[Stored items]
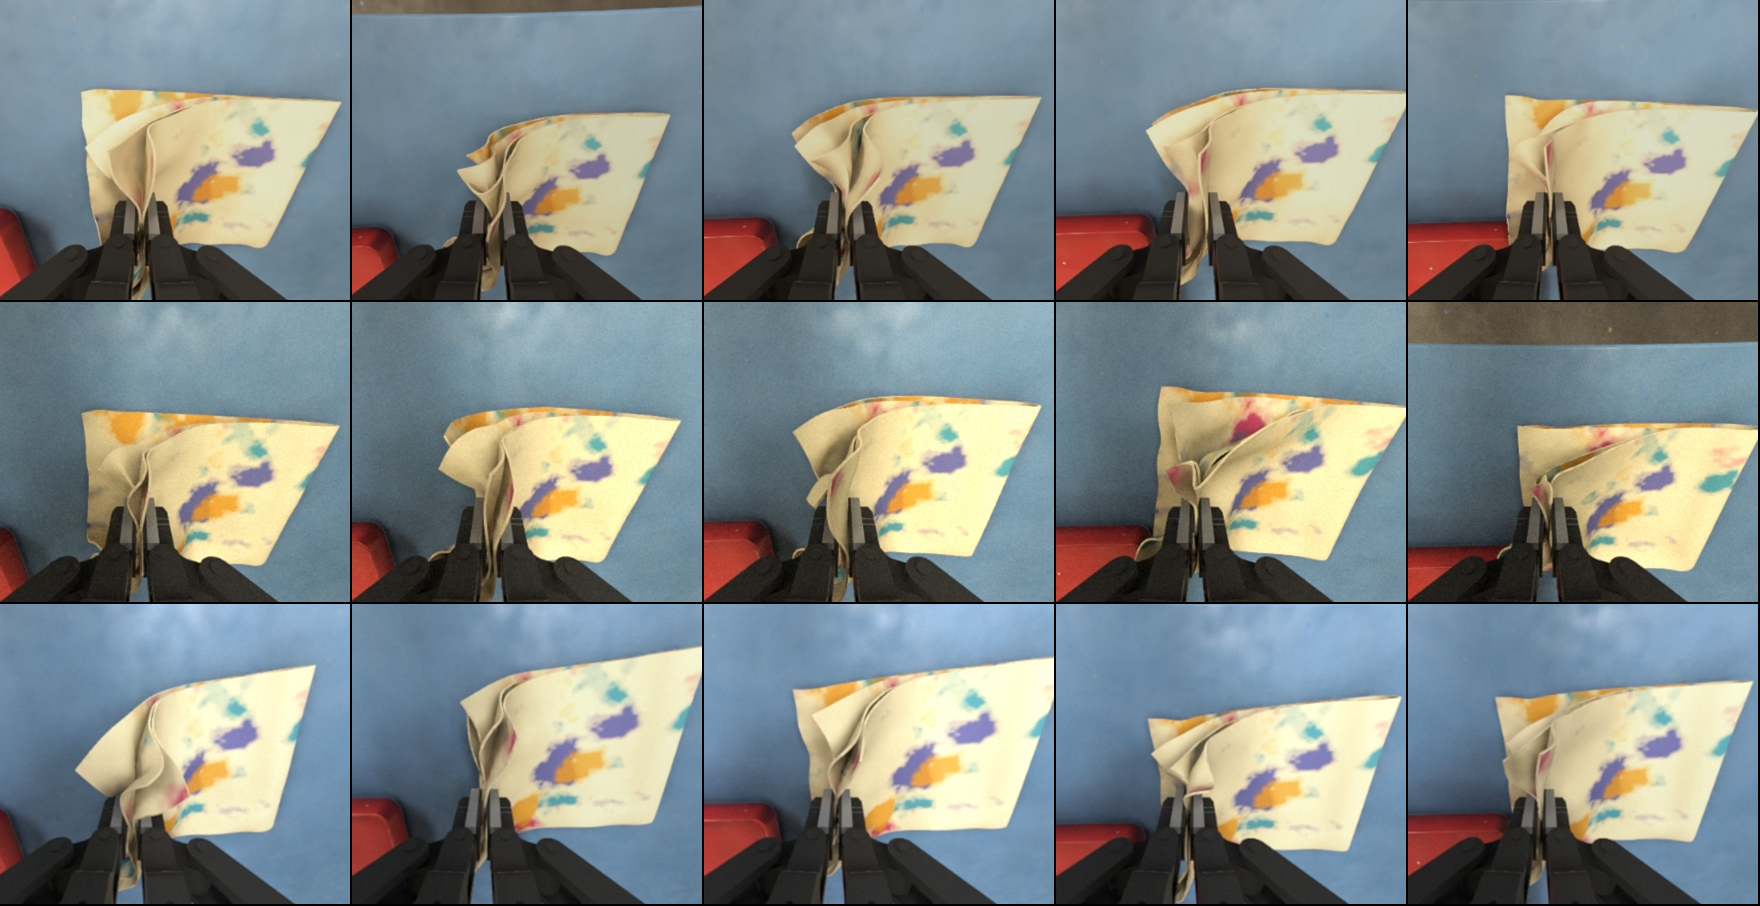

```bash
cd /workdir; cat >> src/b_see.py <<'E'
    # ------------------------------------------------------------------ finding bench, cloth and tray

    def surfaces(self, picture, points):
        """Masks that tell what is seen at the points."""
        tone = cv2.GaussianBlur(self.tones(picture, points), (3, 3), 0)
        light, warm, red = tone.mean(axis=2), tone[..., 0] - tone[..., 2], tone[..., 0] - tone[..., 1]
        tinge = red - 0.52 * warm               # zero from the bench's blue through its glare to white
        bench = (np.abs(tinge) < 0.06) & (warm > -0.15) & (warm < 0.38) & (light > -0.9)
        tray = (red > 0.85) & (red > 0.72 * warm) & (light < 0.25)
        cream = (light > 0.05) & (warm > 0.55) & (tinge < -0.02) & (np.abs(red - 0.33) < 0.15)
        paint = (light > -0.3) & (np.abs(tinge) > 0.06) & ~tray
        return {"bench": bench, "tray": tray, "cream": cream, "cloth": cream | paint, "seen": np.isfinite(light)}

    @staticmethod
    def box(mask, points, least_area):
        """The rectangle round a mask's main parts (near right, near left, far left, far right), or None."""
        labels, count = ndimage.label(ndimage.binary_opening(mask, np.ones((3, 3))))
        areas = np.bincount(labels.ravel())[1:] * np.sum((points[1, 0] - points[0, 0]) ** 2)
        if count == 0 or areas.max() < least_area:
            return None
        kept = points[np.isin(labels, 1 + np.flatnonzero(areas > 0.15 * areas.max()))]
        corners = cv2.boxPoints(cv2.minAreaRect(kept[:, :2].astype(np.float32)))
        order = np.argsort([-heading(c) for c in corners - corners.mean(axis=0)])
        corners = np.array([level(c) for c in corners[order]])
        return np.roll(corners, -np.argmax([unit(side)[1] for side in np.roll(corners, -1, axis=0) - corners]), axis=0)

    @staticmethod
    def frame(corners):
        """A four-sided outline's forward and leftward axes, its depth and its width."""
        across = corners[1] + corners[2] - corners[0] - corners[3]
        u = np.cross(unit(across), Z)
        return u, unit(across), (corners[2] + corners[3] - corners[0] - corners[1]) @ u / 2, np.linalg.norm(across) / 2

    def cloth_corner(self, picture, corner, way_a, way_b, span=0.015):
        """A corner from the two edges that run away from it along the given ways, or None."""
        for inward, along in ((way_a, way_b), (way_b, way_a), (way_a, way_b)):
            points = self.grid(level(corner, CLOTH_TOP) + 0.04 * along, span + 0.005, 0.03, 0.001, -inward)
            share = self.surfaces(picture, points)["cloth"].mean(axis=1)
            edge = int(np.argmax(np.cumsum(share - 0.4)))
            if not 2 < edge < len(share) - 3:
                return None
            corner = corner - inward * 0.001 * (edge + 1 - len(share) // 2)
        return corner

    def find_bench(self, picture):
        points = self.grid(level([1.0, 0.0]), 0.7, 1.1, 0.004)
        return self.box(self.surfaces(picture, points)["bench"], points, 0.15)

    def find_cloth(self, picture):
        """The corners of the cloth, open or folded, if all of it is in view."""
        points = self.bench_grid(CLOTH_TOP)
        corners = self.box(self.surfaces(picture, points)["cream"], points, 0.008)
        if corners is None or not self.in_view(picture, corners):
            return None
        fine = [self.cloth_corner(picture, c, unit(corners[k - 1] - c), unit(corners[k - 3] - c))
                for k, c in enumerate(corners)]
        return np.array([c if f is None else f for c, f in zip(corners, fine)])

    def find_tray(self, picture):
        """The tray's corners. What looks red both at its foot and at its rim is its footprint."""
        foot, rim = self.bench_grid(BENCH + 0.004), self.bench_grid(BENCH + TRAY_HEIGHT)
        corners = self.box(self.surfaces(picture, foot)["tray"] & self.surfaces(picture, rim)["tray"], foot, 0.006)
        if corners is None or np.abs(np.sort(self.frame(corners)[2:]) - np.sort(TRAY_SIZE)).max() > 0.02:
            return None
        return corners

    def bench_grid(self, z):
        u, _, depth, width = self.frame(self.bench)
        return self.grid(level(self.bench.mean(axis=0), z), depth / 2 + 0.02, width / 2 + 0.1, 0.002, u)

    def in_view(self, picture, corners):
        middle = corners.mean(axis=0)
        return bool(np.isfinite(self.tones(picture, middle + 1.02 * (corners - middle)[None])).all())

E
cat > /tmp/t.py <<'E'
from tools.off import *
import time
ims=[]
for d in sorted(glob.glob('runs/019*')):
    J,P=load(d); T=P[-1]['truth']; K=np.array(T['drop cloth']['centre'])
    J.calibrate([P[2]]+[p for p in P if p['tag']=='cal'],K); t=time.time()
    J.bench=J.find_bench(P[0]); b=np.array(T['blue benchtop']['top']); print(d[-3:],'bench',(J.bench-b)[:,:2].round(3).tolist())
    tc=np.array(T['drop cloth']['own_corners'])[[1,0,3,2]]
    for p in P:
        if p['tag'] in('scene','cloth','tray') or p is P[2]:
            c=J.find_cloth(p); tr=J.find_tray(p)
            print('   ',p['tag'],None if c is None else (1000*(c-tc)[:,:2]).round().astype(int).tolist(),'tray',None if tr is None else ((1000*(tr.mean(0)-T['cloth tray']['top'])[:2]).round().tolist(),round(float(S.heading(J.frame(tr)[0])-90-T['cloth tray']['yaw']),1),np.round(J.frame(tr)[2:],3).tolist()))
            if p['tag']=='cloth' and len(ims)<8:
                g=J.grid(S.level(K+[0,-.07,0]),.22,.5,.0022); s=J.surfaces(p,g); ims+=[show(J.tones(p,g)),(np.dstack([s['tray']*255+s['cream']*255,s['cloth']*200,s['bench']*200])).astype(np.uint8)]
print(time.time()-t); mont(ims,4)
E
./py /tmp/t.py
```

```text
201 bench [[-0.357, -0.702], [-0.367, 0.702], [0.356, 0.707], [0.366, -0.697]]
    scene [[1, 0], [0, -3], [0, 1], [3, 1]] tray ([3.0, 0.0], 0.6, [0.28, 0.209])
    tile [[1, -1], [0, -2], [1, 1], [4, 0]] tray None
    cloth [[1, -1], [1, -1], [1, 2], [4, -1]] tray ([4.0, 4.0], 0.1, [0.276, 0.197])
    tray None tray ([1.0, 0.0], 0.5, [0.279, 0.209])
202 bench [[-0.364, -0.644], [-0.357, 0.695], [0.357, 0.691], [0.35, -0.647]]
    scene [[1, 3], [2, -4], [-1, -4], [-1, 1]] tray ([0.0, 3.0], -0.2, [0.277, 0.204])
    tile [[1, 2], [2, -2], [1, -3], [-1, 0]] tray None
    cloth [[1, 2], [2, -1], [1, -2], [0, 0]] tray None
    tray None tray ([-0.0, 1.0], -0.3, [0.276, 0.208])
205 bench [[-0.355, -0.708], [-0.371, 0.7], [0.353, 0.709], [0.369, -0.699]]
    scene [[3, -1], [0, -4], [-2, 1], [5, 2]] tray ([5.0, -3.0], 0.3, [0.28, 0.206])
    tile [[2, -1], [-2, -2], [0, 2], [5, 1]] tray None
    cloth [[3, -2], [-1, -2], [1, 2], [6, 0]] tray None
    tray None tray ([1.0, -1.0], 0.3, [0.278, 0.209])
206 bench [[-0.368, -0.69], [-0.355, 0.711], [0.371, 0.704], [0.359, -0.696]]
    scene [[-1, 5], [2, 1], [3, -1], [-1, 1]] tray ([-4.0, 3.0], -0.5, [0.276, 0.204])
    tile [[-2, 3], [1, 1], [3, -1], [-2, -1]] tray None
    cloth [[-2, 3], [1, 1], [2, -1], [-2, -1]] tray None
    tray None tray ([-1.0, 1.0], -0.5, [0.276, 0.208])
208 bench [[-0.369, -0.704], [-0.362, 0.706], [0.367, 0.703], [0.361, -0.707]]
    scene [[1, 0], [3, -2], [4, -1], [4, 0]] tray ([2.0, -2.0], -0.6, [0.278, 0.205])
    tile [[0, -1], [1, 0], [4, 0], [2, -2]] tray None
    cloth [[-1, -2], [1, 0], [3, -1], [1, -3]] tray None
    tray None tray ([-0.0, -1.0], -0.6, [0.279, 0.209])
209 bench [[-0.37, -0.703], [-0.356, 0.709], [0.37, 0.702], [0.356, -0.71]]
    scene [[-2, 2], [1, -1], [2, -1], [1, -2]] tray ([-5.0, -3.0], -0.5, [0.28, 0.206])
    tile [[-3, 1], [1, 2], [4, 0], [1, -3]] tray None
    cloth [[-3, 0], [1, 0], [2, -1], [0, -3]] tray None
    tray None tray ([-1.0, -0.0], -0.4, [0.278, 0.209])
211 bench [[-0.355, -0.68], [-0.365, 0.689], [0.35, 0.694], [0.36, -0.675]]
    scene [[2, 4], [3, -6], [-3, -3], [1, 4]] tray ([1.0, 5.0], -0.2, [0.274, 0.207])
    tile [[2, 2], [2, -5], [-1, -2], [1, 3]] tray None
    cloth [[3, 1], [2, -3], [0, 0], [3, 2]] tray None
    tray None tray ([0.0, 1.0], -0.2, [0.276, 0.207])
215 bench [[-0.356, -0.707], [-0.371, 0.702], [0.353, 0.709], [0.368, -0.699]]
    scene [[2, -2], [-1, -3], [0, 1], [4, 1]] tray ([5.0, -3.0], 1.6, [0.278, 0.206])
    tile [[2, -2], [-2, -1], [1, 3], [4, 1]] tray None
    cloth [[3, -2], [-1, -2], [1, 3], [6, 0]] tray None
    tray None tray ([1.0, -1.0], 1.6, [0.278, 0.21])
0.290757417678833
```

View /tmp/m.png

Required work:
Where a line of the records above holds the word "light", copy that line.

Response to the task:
        light, warm, red = tone.mean(axis=2), tone[..., 0] - tone[..., 2], tone[..., 0] - tone[..., 1]
        bench = (np.abs(tinge) < 0.06) & (warm > -0.15) & (warm < 0.38) & (light > -0.9)
        tray = (red > 0.85) & (red > 0.72 * warm) & (light < 0.25)
        cream = (light > 0.05) & (warm > 0.55) & (tinge < -0.02) & (np.abs(red - 0.33) < 0.15)
        paint = (light > -0.3) & (np.abs(tinge) > 0.06) & ~tray
        return {"bench": bench, "tray": tray, "cream": cream, "cloth": cream | paint, "seen": np.isfinite(light)}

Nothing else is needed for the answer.